“In the 1960s, the California State Water Project, conceived and built during the administration of Governor Edmund G. ‘Pat’ Brown, was designed to guarantee adequate water for the rapidly growing Southland well into the twenty-first century. However, since the California Aqueduct carried more water than Los Angeles Metropolitan Water District (Met) customers could use in the short run, valley growers persuaded the Met to sell them the surplus for the energy cost of delivery.”
Ruth Wilson Gilmore
Today I spent my morning revisiting Golden Gulag: Prisons, Surplus, Crisis, and Opposition in Globalizing California by Ruth Wilson Gilmore, one of my favorite books by one of my favorite authors. Nevertheless, as I read the above passage—part of a discussion on the 1902 Federal Reclamation Act and the exploitation of water legislation by corporations in California—my positive disposition waned. Instead of being immersed in Gilmore’s adept portrayal of exploitation and injustice in the California carceral system, I found myself fixating on her use of the word ‘however.’

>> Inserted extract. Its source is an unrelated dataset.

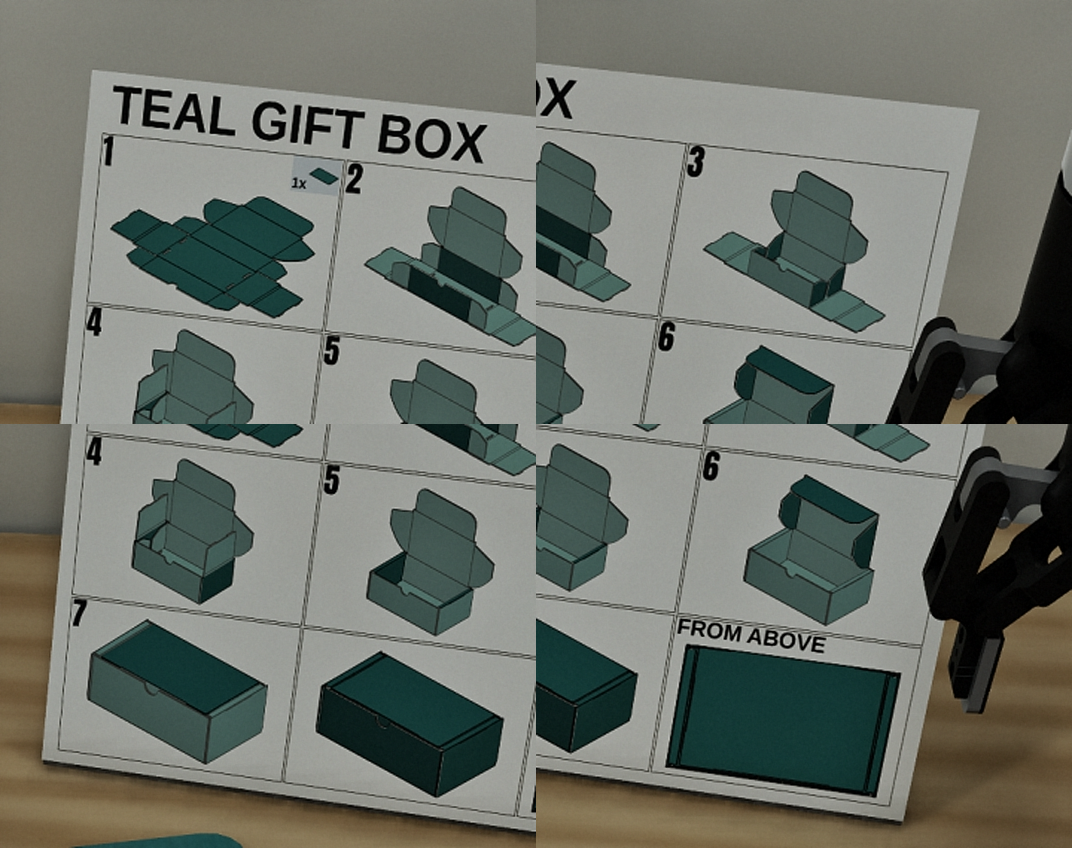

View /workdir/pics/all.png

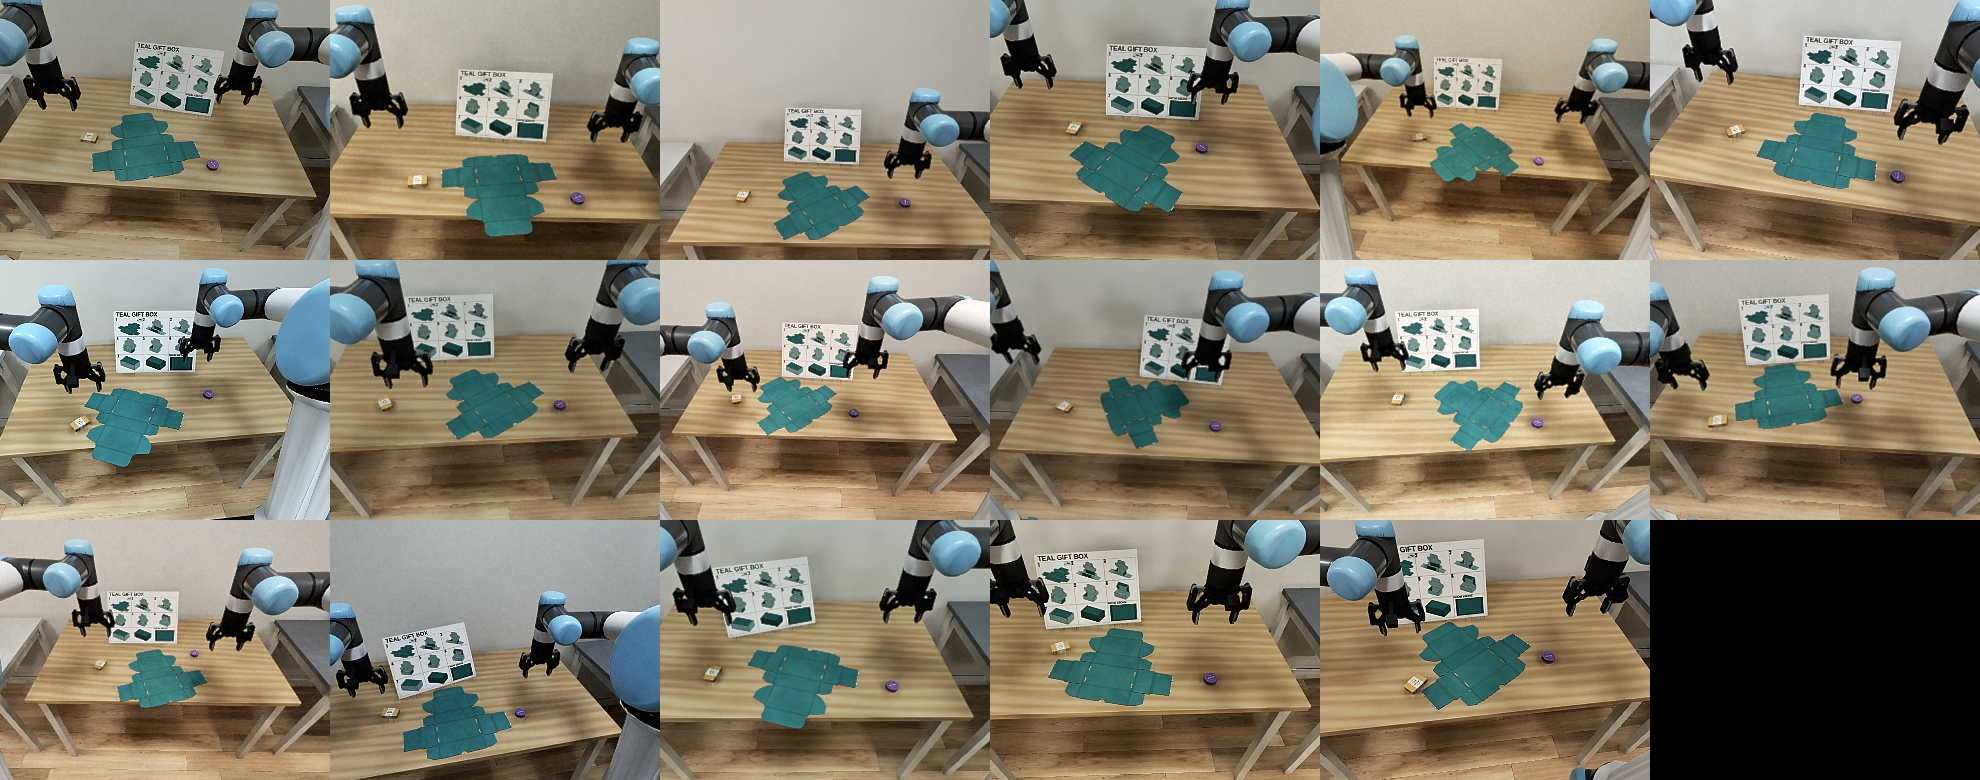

Today, many view syntax guidelines as archaic and irrelevant rules rather than tools for effective communication. Few, besides myself, find enjoyment in perusing William Strunk Jr. and E.B. White’s The Elements of Style or the Chicago Manual of Style for fun. This means that they miss section 5.204 of the manual and page 48 of Strunk and White’s:
“As a matter of style, however is more effectively used within a sentence to emphasize the word or phrase that precedes it. Many highly accomplished writers shun the sentence-starting however as a contrast word. Yet the word is fine in that position in the ‘in whatever way’ (not followed by a comma)”
Chicago Manual of Style, 5.204
“Avoid starting a sentence with however when the meaning is ‘nevertheless.’ The word usually serves better when not in first position. When however comes first, it means ‘in whatever way’ or ‘to whatever extent.’”
Strunk and White
Unfortunately, most people remain unaware of these nuances; some grammar-checking software even suggests replacing ‘nevertheless’ with the incorrect ‘however.’ This is an epidemic we MUST address. While it might not constitute a specific grammatical error, matters of syntax and optimal sentence construction are equally pressing.
So please, for my sanity, stop using however in the place of nevertheless.